Während die beiden Männer auf diese Weise sich täglich mehr trennten, nährte Jakob in seinem Innern große Achtung und Ehrfurcht gegen Wohlgemuth, er sah in ihm das schönste Vorbild eines glücklichen Landmannes. — Ein Mann von stets heiterem Sinn, fleißig und munter an der Arbeit, sorgfältig und äußerst genau und ordentlich bei Allem was er ausführte; nichts konnte ihn aus der Fassung bringen, stets hatte er den nämlichen Gleichmut, überall wusste er Hilfe.

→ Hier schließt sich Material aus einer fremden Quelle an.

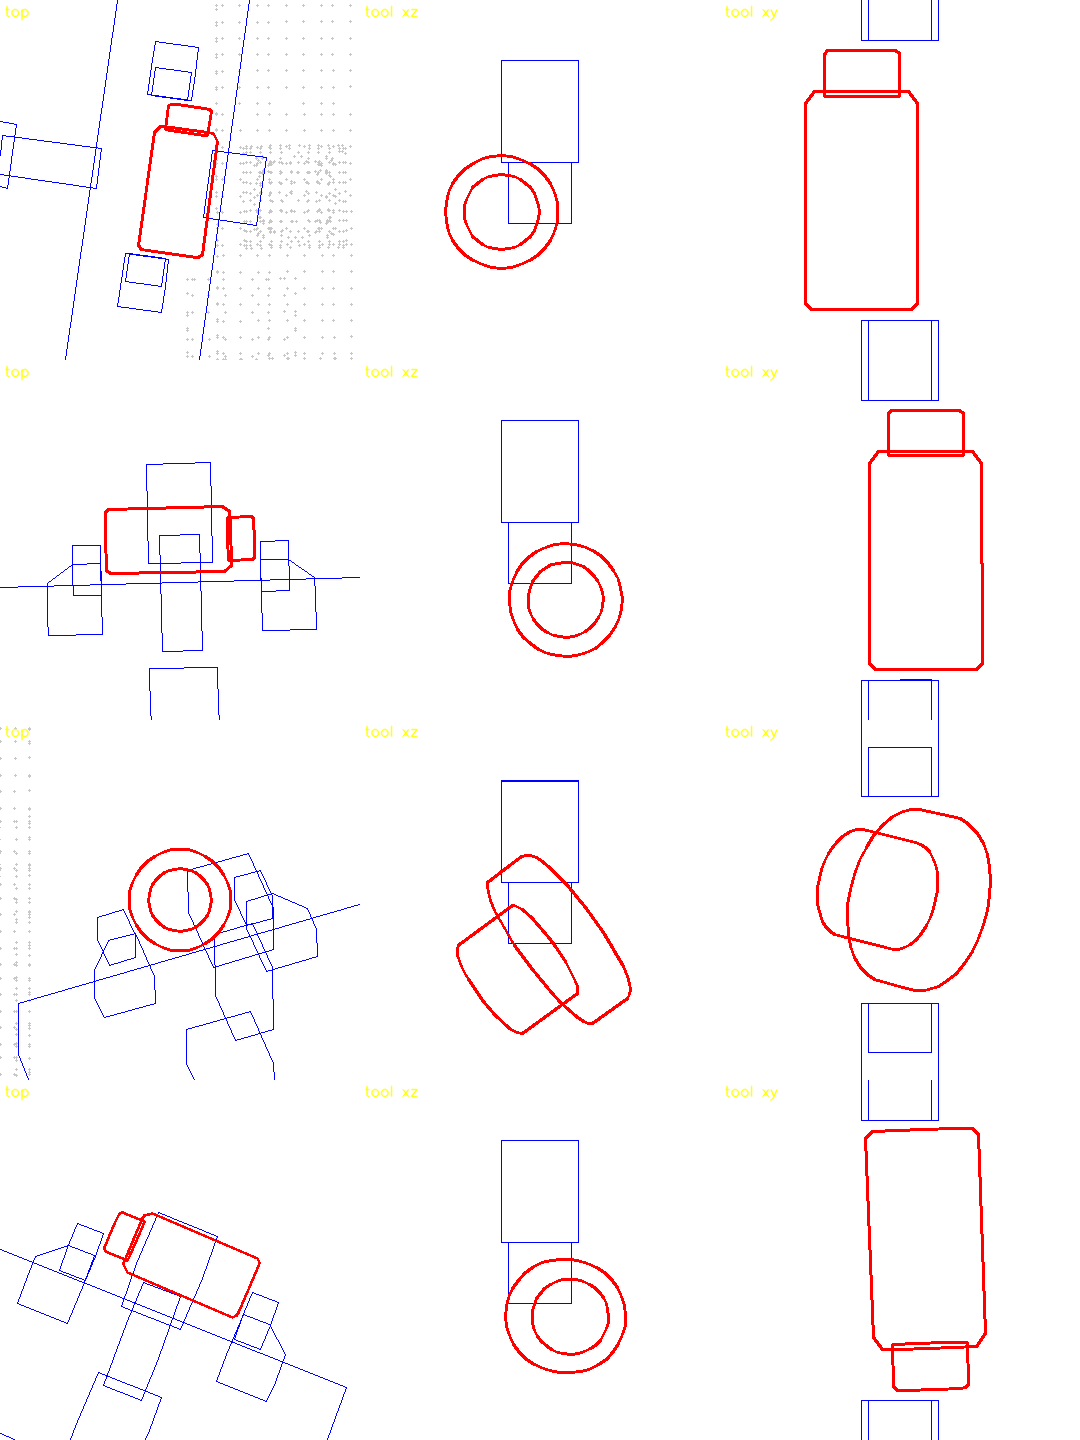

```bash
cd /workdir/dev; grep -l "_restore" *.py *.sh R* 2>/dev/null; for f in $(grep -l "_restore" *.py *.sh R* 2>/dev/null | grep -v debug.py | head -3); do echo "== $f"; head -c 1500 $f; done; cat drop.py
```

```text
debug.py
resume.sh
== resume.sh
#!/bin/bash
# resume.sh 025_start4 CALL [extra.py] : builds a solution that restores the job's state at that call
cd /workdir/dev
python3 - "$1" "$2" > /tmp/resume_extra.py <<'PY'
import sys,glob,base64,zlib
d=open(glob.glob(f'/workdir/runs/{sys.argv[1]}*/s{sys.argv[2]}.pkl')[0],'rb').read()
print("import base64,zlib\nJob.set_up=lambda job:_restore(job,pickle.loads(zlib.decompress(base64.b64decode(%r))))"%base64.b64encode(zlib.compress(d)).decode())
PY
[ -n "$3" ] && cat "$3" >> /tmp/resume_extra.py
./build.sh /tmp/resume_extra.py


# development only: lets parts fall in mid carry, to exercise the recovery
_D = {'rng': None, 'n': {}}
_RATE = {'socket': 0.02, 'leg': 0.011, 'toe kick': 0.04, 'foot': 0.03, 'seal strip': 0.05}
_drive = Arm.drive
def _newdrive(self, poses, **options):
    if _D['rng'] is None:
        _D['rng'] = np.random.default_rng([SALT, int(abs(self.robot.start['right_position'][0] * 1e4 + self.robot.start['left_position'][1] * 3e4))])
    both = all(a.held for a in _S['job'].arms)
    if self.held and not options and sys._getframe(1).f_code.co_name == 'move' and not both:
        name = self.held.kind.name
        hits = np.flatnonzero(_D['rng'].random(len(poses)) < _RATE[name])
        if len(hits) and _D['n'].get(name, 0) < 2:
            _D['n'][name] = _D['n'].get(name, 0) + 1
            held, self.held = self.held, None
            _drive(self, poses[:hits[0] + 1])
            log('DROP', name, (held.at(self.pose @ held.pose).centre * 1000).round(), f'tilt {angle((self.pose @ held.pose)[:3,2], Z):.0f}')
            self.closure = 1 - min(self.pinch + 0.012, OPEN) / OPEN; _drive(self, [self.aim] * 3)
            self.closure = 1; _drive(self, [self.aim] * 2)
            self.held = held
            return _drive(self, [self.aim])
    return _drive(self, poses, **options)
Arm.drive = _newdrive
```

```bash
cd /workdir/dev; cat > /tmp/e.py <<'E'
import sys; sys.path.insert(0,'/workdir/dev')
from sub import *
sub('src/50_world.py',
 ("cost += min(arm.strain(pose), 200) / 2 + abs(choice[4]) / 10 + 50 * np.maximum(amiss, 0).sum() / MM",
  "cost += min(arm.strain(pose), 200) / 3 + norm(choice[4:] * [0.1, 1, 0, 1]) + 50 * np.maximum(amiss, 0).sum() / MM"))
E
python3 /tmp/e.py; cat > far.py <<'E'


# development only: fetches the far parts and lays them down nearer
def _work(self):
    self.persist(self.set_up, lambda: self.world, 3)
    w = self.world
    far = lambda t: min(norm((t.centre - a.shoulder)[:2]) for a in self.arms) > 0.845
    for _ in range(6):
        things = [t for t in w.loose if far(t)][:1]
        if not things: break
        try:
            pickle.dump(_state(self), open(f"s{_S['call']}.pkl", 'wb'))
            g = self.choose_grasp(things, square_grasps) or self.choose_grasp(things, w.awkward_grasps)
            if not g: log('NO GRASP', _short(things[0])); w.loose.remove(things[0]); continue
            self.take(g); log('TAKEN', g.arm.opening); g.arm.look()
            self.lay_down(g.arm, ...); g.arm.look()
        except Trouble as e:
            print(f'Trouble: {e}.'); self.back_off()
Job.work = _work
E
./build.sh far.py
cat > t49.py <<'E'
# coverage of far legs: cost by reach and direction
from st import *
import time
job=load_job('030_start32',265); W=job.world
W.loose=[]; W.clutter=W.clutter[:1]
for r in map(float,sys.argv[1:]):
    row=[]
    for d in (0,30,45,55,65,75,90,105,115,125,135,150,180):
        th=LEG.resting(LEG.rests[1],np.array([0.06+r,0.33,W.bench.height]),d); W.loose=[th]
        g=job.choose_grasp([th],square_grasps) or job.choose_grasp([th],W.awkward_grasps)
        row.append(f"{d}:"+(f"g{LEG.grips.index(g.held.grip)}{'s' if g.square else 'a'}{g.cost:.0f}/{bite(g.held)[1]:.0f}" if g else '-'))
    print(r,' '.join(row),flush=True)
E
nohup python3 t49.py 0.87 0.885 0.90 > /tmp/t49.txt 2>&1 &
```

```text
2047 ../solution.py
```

Von ihm hörte man nie ein zorniges oder auch nur rohes Wort gegen seine Tiere, die er zur Arbeit benutzte, noch viel weniger gegen seine Mitmenschen, desto öfter aber konnte man ein schönes Lied, das er mit wohlklingender Stimme vor sich hinsang, von ihm vernehmen. — So war das Lied, welches wir an den Anfang unserer Erzählung stellten, an einem schönen Frühlingsmorgen, wenn er, durch ruhigen Schlaf gestärkt, frisch zur Arbeit gehen konnte, sein Leiblied, und es soll uns wundern, wenn er es nicht schon auf seinem Herweg gesungen hat.

Zu diesem Manne fühlte sich Jakob mit ehrfurchtsvoller Liebe hingezogen. — Gretchen, Wohlgemuths liebliche Tochter, früher die heitere Gespielin Jakobs, mag aber bei all' diesem wohl auch eine nicht unbedeutende Anziehungskraft auf die Liebe Jakobs zu ihrem Vater ausgeübt haben.

Wohlgemuth, ein edler Mann, ließ den Sohn den Hass des Vaters nicht entgelten; er war erfreut, so oft er dem biederen Burschen begegnete, und dieser mit gierigem Ohr die Belehrungen anhörte, welche er ihm fürs Leben und einen glücklichen Betrieb der Landwirtschaft erteilte.

Jakob bemerkte heute im Eifer des Geschäftes seinen väterlichen Freund nicht, bis dieser ihn anredete.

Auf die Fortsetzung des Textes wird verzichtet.